Scene di guerra a casa nostra ci ricordano semplicemente che il terrorismo non è mai una risposta. Mai, nemmeno per noi che ne facciamo spesso con stile diverso e poi lo mascheriamo da lotta per la civiltà. Ci ricordano che la follia di uomini armati di kalashnikov, freddi, militari e assassini è tale ovunque accada. A me ricorda che in troppi posti del mondo quei kalashnikov sono la quotidianità a cui assisti per strada.

Possiamo decidere che non ci piacciono, che ci offendono, che sono troppo, che provocano, che se la sono cercata, che le diffonderemo o non le diffonderemo. Questo sta al singolo. E al singolo sta valutare quelle vignette di Charlie Hebdo. Rigettarle, arrabbiarsi, adorarle. All’organizzazione di news il compito se scegliere di diffonderle: ognuno ha la propria policy, e le proprie ragioni.

Ma per mano delle matite di Charb, Cabu, Tignous, Wolinski (che oggi tutti nominano, come se li conoscessero da sempre, e non importa che non sia vero) non è morto nessuno. Nessuno tranne loro.

E questa è una questione di libertà in cui siamo tutti coinvolti, qualunque sia il nostro mestiere. Ancor più, io credo, se sei un giornalista o un attivista: categorie assai diverse, che possono anche coincidere ma che certo a diverso titolo sono coinvolte dalla testa ai piedi in questa storia. Ne va della loro credibilità e della loro etica.

L’attivismo moderno, la militanza, il coraggio di agire costituiscono oggi una delle più grandi sfide dei nostri tempi. Ci mobilitiamo per quello in cui crediamo? Il rischio delle rivoluzioni dal divano di casa ha già fatto buttare tonnellate di inchiostro virtuale, quasi quanto la paura dei social media sui giornali e tra giornalisti. Io ci vedo nel buono nella diffusione, ci vedo del buono nel non silenzio, qualunque azione esso porti, virtuale o fisica, anche minima.

Ci vedo del buono nel grande ruolo di responsabilità che la Rete ci pone in termini di informazione e di attivismo.

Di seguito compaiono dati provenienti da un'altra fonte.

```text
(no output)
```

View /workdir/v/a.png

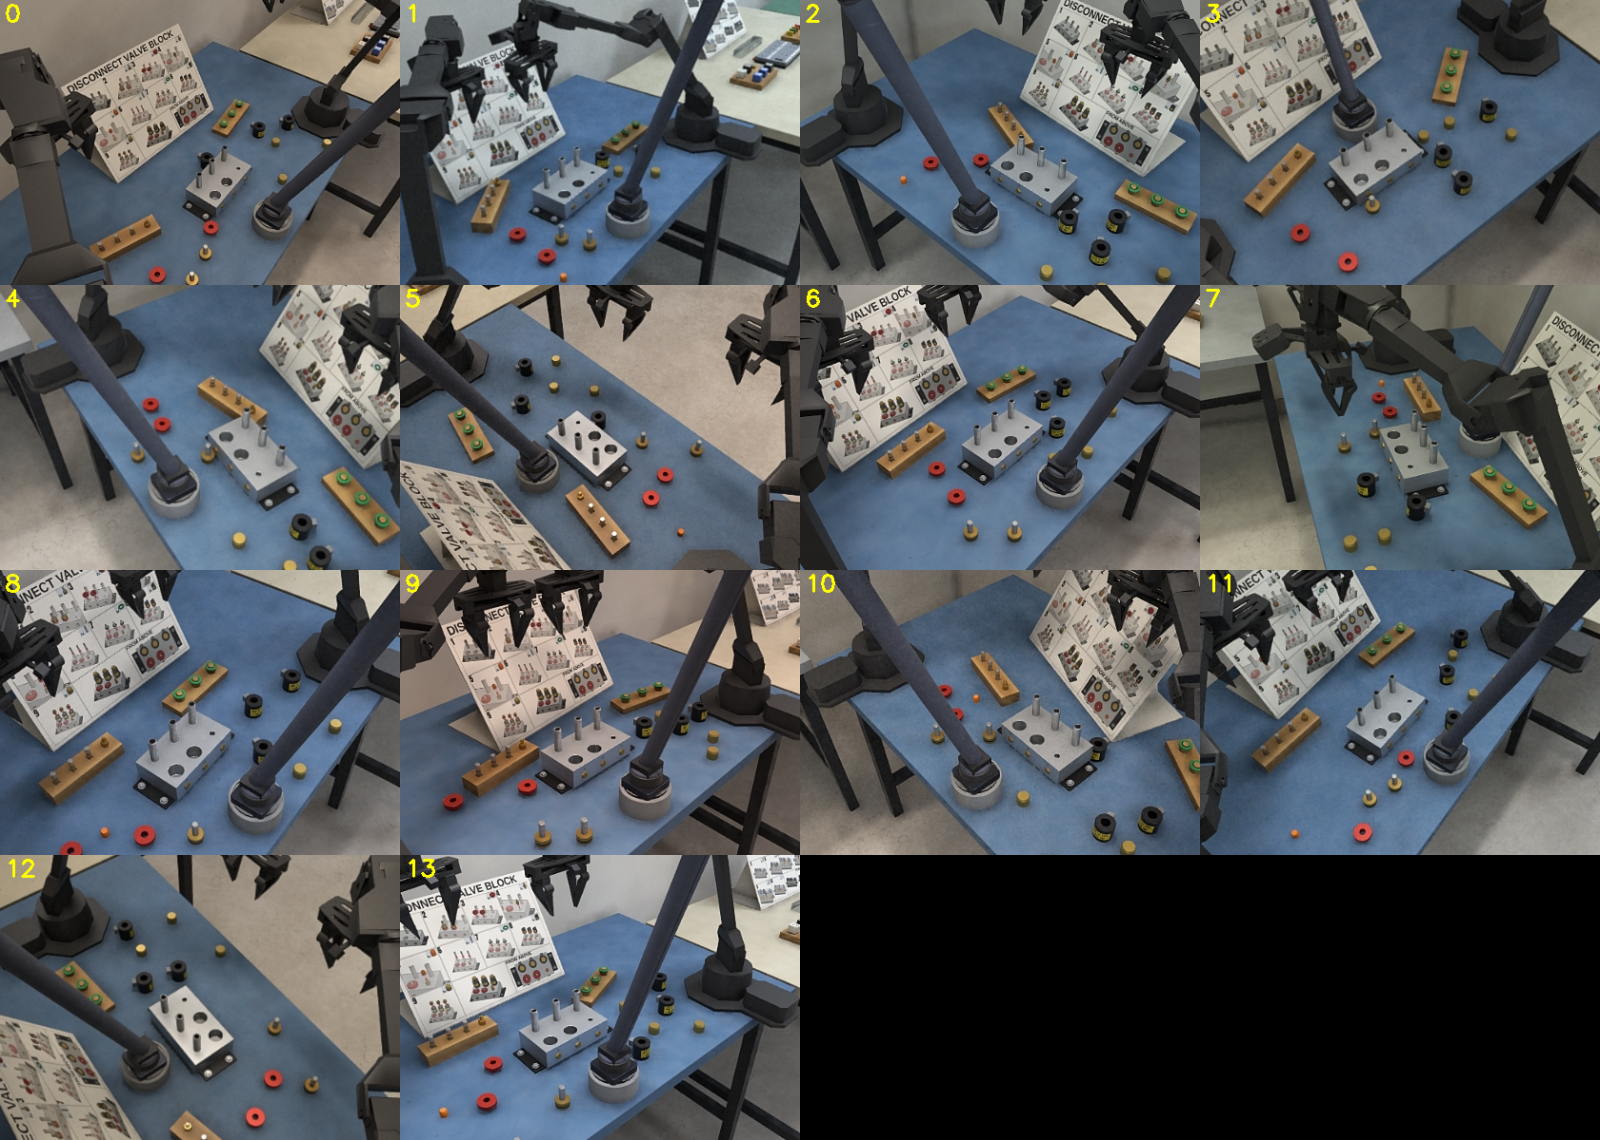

Quello che resta è l’immane buco nero che troppo spesso e da troppo tempo le istituzioni — europee e italiane in testa — scelgono in termini di formazione, cultura, dibattiti. Consapevolmente. Quanto nessuno si prenda la briga di impostare la società in modo migliore fin dai luoghi della formazione primaria.

È questo che alimenta terrorismo, ignoranza, fondamentalismo, violenza e odio reciproco. E vale per la violenza di genere come per la corruzione, per il fondamentalismo religioso e per il non rispetto degli altri.

È per questo che #JeSuisCharlie. È per questo che siamo tutti coinvolti.